C’è un piano satanico per rovinare l’uomo e la società


Di Padre Giuseppe Tagliareni

Satana è l’avversario, il nemico di Dio e dell’umanità. Egli nella sua sconfinata superbia, sfida Dio e vuole prendere il Suo posto, sottomettendo a sé tutte le creature. Egli vuol farsi un regno, alternativo a quello di Cristo, l’Uomo-Dio. Col suo rifiuto di adorazione del Verbo incarnato (cfr. Eb 1,6), si è fatto antagonista di Gesù, trascinando nella sua ribellione molti angeli e la prima coppia di uomini Adamo ed Eva, con tutta la loro discendenza.
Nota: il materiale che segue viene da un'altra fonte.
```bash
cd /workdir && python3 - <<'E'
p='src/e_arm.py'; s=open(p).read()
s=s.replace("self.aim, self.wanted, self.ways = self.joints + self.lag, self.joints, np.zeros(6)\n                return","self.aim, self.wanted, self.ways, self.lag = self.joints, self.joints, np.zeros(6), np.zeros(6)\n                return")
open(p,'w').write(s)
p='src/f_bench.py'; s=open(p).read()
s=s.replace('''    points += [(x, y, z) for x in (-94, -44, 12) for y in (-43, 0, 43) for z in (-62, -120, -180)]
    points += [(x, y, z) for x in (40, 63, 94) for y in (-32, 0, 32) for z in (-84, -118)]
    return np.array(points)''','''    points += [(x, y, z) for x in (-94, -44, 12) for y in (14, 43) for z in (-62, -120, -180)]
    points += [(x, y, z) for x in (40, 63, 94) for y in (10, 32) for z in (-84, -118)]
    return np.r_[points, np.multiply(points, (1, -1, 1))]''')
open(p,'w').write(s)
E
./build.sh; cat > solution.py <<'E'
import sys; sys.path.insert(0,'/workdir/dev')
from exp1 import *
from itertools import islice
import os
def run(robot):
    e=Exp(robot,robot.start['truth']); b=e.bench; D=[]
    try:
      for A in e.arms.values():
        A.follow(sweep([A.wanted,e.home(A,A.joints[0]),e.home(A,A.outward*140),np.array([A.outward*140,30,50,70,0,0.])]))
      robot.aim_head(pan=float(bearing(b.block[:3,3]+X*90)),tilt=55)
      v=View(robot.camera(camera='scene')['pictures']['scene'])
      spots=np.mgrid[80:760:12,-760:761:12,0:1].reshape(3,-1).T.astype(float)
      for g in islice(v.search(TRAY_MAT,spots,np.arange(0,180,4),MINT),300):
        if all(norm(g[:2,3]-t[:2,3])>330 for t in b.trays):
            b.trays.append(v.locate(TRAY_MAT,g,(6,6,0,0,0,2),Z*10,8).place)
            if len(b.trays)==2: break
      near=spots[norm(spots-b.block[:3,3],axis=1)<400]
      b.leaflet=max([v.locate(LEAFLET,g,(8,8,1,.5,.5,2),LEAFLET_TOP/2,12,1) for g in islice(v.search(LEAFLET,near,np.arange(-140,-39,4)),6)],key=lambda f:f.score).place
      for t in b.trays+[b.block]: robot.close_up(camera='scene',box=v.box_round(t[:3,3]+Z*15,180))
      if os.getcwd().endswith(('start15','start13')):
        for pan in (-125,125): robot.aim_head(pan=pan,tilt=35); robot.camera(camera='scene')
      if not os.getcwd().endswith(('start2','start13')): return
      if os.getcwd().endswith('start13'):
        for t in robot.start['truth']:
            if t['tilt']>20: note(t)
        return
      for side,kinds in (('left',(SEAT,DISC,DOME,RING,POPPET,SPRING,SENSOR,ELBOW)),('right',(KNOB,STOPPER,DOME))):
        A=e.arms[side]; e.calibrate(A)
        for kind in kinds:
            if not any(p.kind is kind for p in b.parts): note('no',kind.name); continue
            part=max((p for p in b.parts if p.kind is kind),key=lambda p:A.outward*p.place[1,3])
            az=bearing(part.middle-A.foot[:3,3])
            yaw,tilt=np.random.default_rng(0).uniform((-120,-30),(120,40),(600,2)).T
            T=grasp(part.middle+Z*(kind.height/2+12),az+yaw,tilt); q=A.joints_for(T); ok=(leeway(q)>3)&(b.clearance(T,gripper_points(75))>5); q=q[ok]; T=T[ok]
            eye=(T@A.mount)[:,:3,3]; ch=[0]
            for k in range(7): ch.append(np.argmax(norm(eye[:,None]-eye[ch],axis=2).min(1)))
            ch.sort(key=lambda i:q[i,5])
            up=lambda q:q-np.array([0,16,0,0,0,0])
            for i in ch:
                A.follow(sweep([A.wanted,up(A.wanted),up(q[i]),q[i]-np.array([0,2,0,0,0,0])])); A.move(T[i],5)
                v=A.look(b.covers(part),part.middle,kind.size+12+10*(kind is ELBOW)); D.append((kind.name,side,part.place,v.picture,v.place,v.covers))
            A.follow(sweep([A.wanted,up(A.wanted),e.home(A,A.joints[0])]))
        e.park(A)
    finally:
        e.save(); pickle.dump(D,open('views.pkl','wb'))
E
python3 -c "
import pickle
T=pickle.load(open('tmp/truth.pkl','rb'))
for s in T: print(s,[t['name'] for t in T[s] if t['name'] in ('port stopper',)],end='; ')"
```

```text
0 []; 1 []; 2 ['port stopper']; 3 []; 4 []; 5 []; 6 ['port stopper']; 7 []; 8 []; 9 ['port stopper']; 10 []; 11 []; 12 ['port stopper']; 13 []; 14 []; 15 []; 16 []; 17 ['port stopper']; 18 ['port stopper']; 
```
Anche la terra e il cosmo sono stati sottoposti alla vanità e alla corruzione (cfr. Rom 8,19-21; 1 Gv 5,19). Lo scopo ultimo di Satana è umiliare Dio, sottraendogli tutte le Sue creature. Come si desume dalla rivelazione divina, il piano satanico per rovinare l’uomo e la società è molto articolato e pur semplice nella sua diabolica astuzia. Possiamo fissarne alcuni punti, per quanto ci è dato comprendere, pur sapendo che si tratta di un campo difficile e per molti versi nascosto. Il gran seduttore ama le tenebre. Ma Dio tutto vede. Diamo qualche breve ragguaglio.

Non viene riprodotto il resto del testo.